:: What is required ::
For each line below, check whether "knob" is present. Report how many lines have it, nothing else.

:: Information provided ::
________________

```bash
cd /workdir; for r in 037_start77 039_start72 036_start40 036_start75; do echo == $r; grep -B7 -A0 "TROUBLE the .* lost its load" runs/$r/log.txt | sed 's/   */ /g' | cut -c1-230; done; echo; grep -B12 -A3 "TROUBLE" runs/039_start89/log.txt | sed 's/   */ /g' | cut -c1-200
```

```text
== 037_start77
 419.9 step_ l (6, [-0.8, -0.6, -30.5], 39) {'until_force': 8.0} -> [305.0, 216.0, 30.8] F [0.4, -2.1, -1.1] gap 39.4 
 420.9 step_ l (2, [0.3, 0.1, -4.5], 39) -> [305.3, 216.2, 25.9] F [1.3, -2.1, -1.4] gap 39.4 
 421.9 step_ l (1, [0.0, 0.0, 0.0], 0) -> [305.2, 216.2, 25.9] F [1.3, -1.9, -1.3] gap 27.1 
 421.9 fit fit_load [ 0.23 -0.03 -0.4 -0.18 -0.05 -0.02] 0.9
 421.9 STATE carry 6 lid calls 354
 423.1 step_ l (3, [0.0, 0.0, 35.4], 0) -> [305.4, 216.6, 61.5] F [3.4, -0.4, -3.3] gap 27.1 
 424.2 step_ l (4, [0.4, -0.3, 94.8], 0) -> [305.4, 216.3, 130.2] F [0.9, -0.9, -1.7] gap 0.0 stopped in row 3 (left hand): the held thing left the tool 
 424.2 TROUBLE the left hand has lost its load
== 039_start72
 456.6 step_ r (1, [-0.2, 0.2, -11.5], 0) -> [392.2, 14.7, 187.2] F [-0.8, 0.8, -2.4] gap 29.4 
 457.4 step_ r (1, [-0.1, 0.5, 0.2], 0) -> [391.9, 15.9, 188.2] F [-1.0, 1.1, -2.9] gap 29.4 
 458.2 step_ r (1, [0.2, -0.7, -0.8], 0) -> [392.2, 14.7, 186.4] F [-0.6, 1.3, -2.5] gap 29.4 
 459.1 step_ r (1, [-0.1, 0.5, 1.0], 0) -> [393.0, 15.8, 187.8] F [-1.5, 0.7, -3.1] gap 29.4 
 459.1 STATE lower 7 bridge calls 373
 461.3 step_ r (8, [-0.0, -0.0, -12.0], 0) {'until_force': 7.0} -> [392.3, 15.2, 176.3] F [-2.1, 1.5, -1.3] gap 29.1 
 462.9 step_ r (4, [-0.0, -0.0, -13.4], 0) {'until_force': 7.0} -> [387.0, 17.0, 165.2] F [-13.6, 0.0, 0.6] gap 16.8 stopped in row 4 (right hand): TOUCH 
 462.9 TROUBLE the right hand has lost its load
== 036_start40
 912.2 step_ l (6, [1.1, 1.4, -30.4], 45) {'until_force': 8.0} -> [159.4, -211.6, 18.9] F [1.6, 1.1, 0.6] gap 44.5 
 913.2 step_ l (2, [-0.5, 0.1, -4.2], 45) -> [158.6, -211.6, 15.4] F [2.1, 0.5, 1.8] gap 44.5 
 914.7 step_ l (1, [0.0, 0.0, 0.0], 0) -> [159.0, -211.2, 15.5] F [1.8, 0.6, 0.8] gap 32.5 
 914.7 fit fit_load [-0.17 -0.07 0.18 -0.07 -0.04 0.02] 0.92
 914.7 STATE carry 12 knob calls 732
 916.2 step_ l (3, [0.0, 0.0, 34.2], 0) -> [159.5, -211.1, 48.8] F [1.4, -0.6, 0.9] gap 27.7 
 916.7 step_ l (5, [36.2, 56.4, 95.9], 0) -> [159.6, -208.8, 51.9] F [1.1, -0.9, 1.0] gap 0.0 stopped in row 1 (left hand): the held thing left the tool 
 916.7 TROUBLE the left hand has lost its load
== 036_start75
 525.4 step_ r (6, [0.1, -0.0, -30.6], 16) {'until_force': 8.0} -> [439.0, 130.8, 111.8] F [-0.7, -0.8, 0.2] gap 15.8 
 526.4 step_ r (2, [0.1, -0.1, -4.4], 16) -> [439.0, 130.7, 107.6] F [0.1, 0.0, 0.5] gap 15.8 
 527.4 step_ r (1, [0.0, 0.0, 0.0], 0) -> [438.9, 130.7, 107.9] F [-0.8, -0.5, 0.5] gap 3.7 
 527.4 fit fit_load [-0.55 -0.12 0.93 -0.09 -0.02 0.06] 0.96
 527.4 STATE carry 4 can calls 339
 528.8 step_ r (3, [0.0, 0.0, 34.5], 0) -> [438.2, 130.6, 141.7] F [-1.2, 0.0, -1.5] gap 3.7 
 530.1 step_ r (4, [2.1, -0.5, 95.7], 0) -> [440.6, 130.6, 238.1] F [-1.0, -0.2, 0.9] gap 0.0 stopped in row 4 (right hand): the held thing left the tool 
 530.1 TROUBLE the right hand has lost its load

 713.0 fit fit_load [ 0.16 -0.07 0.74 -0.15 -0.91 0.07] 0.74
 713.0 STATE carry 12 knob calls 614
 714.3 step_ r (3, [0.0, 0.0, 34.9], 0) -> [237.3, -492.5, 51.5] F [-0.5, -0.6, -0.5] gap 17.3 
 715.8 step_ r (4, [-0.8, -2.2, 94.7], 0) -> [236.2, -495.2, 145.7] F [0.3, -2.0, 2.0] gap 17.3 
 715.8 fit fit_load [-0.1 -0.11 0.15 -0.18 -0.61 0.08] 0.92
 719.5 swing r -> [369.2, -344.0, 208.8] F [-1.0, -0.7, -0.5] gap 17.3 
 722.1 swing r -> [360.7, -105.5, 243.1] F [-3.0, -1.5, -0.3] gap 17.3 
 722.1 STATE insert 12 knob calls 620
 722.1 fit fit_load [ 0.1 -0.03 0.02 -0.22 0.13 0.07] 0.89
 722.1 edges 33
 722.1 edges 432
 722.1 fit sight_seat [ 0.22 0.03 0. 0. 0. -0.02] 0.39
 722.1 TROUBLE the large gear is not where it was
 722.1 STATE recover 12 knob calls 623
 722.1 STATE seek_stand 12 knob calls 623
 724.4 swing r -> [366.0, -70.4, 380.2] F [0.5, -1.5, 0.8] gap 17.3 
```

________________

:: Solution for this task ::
5